素晴らしい服はパタンナーの腕次第?
パタンナーは、デザイナーが作成したデザイン画をもとに、実際の洋服を作る為の設計図である型紙を作り、その型紙をもとに量産品にするための作業全般をする仕事です。
平面のデザイン画を立体の服に仕立てる為に、生地のカットの方法、縫製の方法などの専門知識をフル回転させて型紙を作ります。
数ミリの違いで着心地やシルエットが変わって来てしまうため、高い精度が求められます。
パタンナーによって服の出来が変わってくるため、最終的な製品の良し悪しはパタンナーの技術によって差が出ます。
どれだけ素晴らしいデザイン画がデザイナーから出されても、実際の洋服の上がり具合はパタンナーが作る型紙の出来次第!
パタンナーはとても重要なポジションであり、高い技術を持つパタンナーは、ブランドからひっぱりだこです。
パタンナーのおもな仕事内容
ファーストパターン(型紙)の作成
サンプルチェック
パターン修正
量産用パターン(型紙)作成
各種サイズへのグレーディング
ファーストパターンからサンプルチェックまで
まず、デザイナーが服のデザインをおこすと、パタンナーに型紙作成の指示が出ます。
これをファーストパターンと呼びますが、ファーストパターンは平面のデザイン画を立体にしなけばならないので、深い縫製の知識と技術が要求されるとても重要な作業になります。
熟練のパタンナーや、専門業者が担当する事が多いプロセスです。
このファーストパターンから、仮縫いを経てサンプルが作成されます。パタンナーはデザイナーの意図した形がきちんとサンプルに現れているかどうかをチェックします。これはファーストサンプルと呼ばれ、実際のシルエットや着心地等を細かく確認して何度か修正されます。この行程がサンプルチェックです。

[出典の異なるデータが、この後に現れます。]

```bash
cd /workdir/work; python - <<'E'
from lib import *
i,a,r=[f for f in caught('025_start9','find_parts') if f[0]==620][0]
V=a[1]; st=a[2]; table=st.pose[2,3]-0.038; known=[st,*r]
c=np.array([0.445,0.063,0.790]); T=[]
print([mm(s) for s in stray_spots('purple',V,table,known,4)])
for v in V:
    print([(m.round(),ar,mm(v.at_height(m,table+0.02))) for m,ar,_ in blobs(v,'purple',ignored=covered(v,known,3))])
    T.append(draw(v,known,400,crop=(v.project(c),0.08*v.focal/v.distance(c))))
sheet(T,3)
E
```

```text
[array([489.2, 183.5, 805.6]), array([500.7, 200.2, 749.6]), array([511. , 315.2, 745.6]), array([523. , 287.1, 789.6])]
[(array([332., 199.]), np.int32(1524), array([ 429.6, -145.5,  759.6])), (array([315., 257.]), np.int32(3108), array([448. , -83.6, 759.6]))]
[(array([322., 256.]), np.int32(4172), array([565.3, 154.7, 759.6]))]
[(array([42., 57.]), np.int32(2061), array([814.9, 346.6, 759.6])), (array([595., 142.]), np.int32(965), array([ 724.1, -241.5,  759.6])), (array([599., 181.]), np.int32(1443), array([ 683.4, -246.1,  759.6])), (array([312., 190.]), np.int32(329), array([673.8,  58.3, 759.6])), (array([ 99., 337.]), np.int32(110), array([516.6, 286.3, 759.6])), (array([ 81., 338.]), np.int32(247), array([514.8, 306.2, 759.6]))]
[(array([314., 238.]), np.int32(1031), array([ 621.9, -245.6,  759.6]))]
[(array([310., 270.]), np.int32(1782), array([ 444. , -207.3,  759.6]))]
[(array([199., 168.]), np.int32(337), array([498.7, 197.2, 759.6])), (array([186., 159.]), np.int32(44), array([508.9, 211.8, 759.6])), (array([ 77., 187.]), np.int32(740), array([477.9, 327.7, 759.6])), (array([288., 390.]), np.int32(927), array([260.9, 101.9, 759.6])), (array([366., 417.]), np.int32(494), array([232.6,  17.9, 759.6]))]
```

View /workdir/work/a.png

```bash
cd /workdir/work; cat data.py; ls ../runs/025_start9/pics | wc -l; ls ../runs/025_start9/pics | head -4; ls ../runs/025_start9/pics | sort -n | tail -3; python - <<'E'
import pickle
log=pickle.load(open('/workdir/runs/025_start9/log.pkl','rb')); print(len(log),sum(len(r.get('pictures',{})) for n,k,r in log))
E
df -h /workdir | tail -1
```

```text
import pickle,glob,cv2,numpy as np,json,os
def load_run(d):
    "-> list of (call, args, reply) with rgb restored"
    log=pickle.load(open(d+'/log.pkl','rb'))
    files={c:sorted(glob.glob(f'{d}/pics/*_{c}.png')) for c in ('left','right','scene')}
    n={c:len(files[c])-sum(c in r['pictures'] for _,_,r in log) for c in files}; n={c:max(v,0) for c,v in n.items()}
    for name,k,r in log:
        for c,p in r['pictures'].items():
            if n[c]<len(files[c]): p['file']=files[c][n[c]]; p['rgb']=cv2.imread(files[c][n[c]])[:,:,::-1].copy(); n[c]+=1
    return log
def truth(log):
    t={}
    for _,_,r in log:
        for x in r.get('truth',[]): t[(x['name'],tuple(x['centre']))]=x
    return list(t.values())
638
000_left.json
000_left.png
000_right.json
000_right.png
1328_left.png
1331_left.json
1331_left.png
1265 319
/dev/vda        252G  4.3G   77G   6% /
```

ファーストサンプルがうまくいくと、販売予定の色を各色作成する各色サンプル(展示会用のサンプルにもなる)が作られます。
各色サンプルは展示会にかけられ、量産につなげる事ができるかをきめる非常に重要なサンプルです。
量産パターンの作成
展示会などを経て量産が決定した服は、量産用の型紙である、工業パターンが作成されます。
工業パターンは標準的なワンサイズのみ作成されますが、実際に店頭に並べられるサイズが複数ある場合は、各種サイズの型紙が作成されます。これをグレーディングといい、通常はCADといわれるコンピューターのシステムを使用して行われる作業です。
技術者であるパタンナー、転職も多い?
パタンナーは型紙をおこす技術やCADの能力等、非常に専門性の高い技術者です。
経験さえあれば、転職もしやすい職種でしょう。
ところが、実際のパタンナーは1社での勤続年数の多い、定着率の比較的高い職種です。
ファッション業界は転職率の高い業界です。特にデザイナーは流行を追わなければならない仕事であり、ブランドの方向性が変わる場合も多いため、数年で転職することが普通にあります。
一方パタンナーは技術の積み重ねがとても重要である職種なので、意外にも長く勤めてブランド内、社内での経験を積む人が多いのが特徴です。
パタンナーのフリーランスへの道
パタンナーは専門性の高い技術者ですので、ブランドで経験を積んだ後にフリーランスとして働く人も多く存在します。
1件数千円から数万円、高いものになると十万円を超える案件もあり、アパレルで月収をもらっていた頃よりも年収が増えた、という人も少なくありません。
結婚や出産等でフルタイムで働けなくなっても、自由な時間で仕事ができるフリーランスの道があるのは、パタンナーのメリットといえるでしょう。